Pinnacles National Park: At Camp, Part Two

Tule Bluet Damselfly

After our long morning hike on Saturday (June 1), we were back at our campsite by early afternoon. We lunched on tortillas filled with peanut butter and potato chips. We were considering an evening walk, but for the afternoon, we decided it was time to relax in the campground, particularly since it was so hot.  (We’d learn later that it hit 104 degrees in the park that afternoon.)

A fair amount of wildlife visited us, dragonflies and damselflies, birds, jackrabbits, butterflies. I managed to capture images of some of them.

Wilson’s Warbler

We walked up to the visitor center and campground store. I hoped to charge my camera’s battery somewhere. A ranger said I was welcome to plug it into an outlet on the back of the building where there were some tables and chairs overlooking the pool. We bought some beers and went around back to sit and wait for the battery to charge.

The campground was quite kid friendly, particularly in that it had a pool. Originally, the campground was not within the park boundaries, but as the monument expanded, it enveloped the campground, which is run by an NPS concessionaire.

Image: Sean M. Santos
Tiger Swallowtail

Back at our campsite, we relaxed in the shade, reading and listening to birdsong and the slow gurgle of Sandy Creek below.

Sandy Creek

Since we were tired and had been drinking, we decided to save a hike along South Wilderness Trail for the morning. We had an early dinner in camp with a bottle of wine we’d purchased at the campground store.


We attended that evening’s ranger talk, “Butterfly Dreams.” It was given by Ranger Paul Johnson, the lead biologist at Pinnacles National Park. It was a talk he’d been giving for about a decade, but usually only once or twice a year. The following day was the annual butterfly count, hence his giving this talk.

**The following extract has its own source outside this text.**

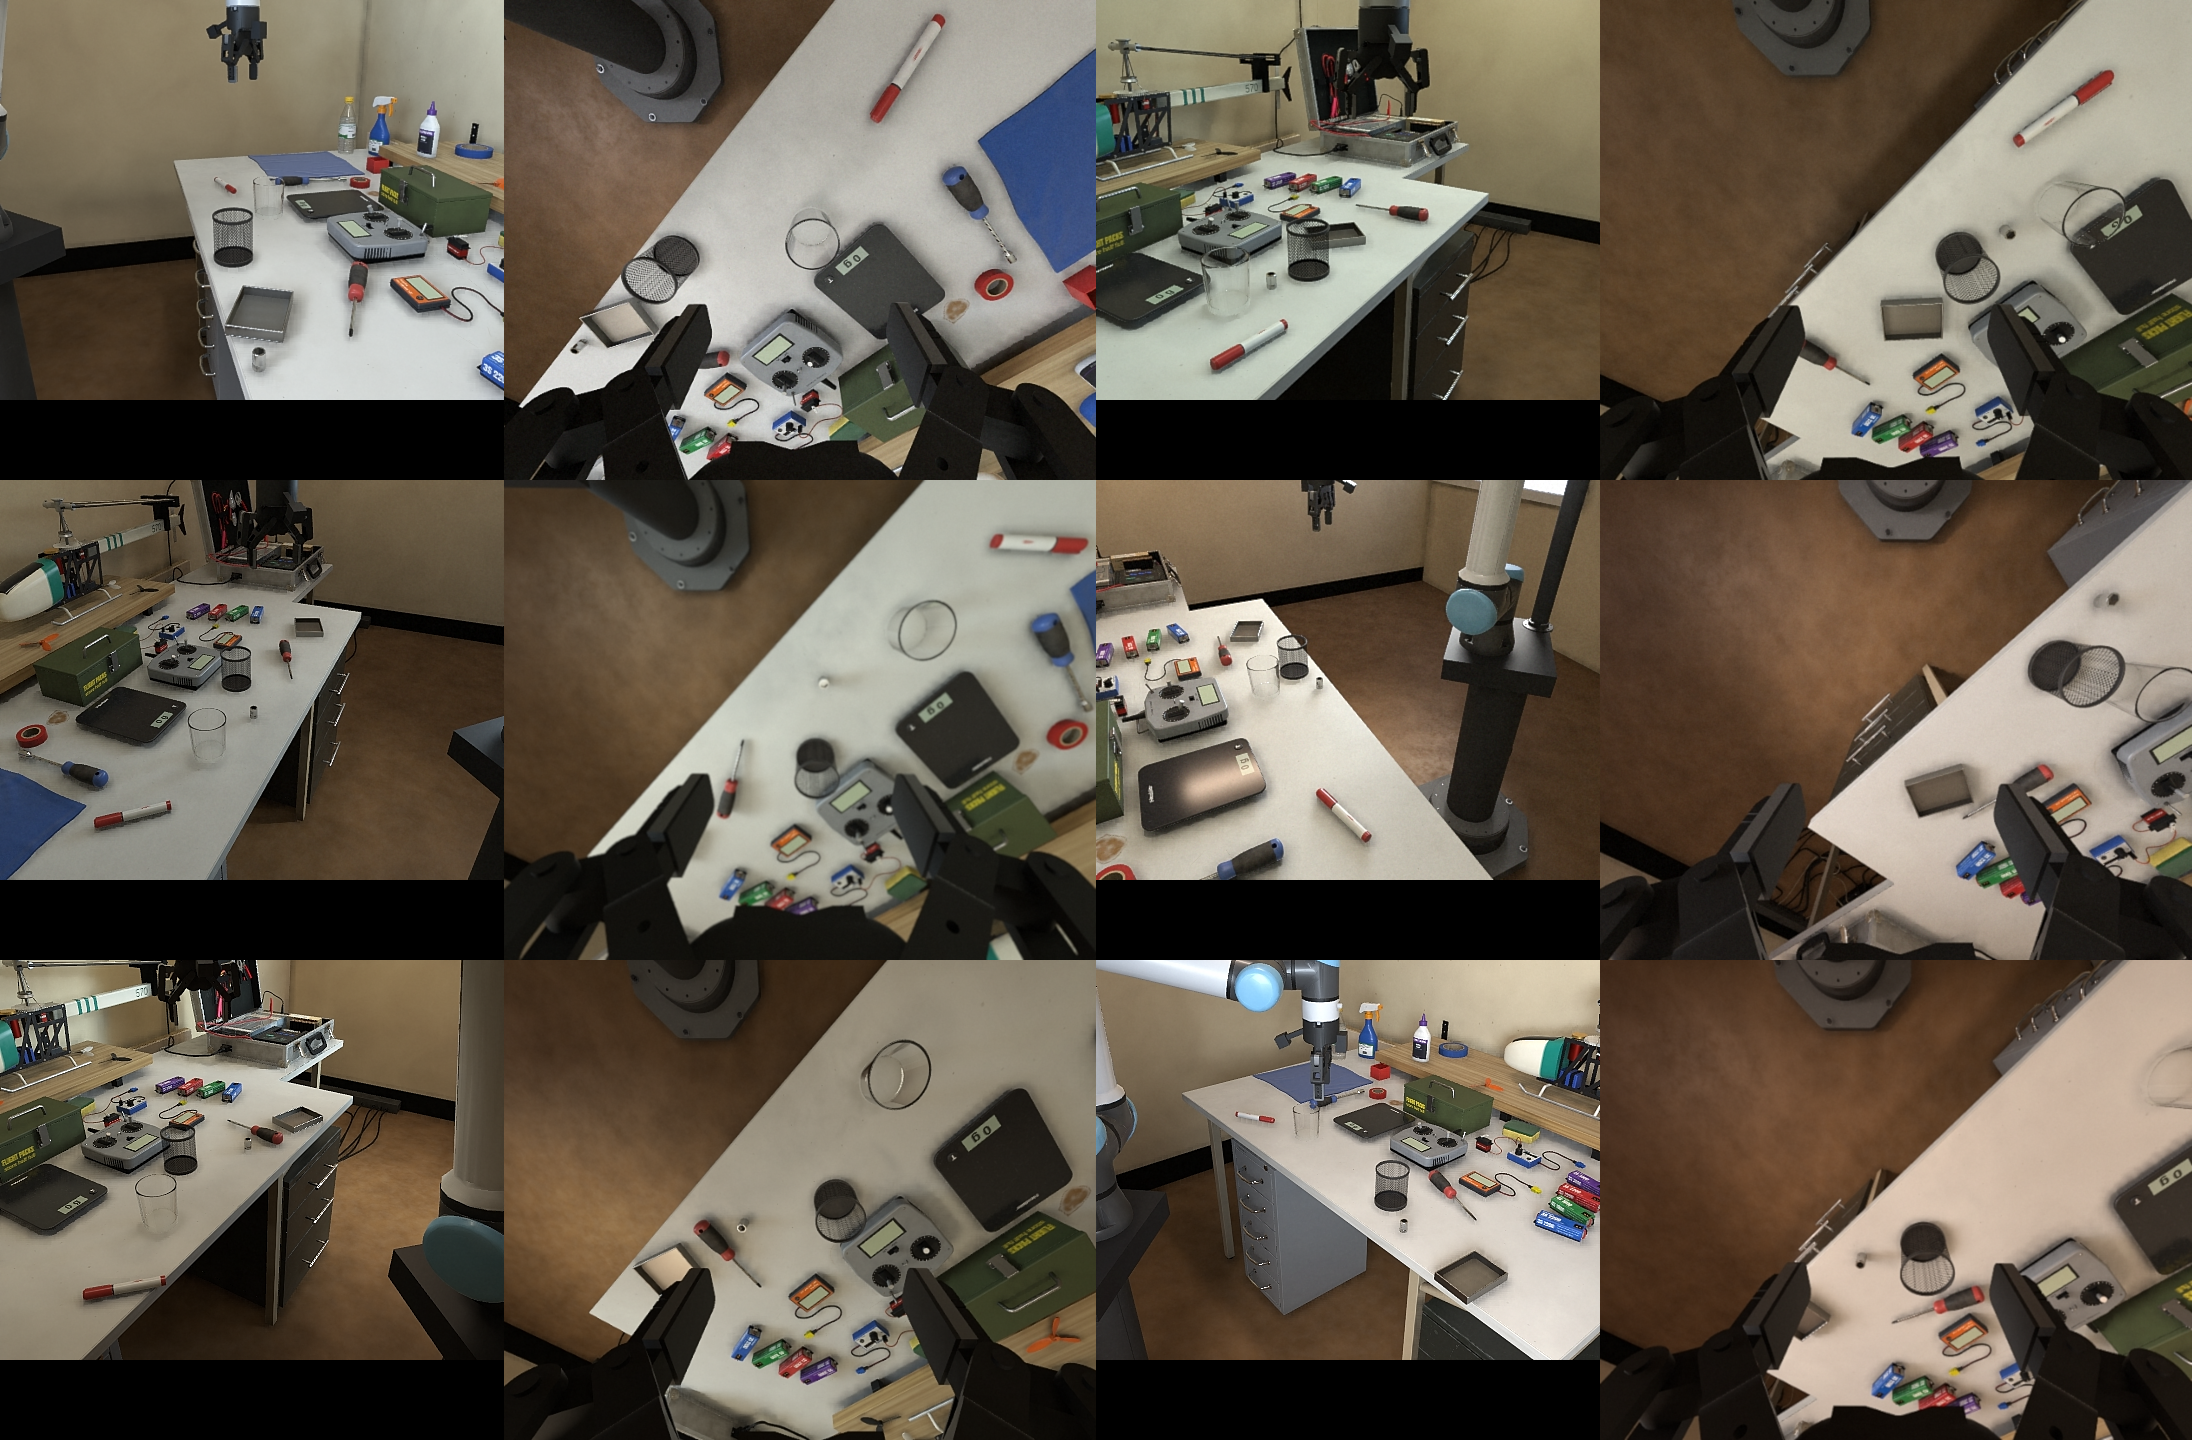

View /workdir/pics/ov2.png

Ranger Paul, who is responsible for all the wildlife in the park except for the condors, was extremely knowledgeable. He also brought his own projector so that the images he presented would be as true-to-life as possible. All of the dozens of images of butterflies in his presentation, save two, were captured at Pinnacles National Park. Often he would share the exact location of the image.

He led us through the general life cycle of butterflies, the flowers and plants they feed on, the differences between butterflies and moths, habitat and distribution within the park and the general region, and regional threats to butterflies. It was a very fine interpretive talk, easily on par with the exceptional interpretive talks by geologist Justin Olsen and naturalist Candy Peterson at Isle Royale.

A really good naturalist talk is like great theater. It leaves you with a feeling of having witnessed something special with a small group of lucky others, tied to a particular time and place.


Back at our campsite, we took a few moments to look at the stars before it was time for bed. Just outside the men’s toilet, a camper noticed a bat clinging to the overhang near the door. He pointed it out to me and a few others, thinking that it might be a Townsend’s Big-Eared Bat. (Bear Gulch Cave at the park was currently closed because this particular species of threatened bat uses it for breeding.)

After researching later, I am certain that it was not a Townsend’s but a Pallid Bat. Either way, it was quite handsome. I ran and got my camera and was able to capture a few images of it using my headlamp for illumination.

Pallid Bat

Soon Sean and I were asleep, but we both awakened pre-dawn due to the howling of coyotes. It was so great to lie snug in my sleeping bag listening to them carrying on while the world slowly lightened around us.


I rose early to begin coffee and breakfast. We wanted to get in a hike on South Wilderness Trail before we had to pack up and start driving to San Jose International. In trying to be as quiet as possible, I managed to set the car alarm off momentarily. Blerg.

Soon we’d breakfasted and were ready for our final hike at Pinnacles.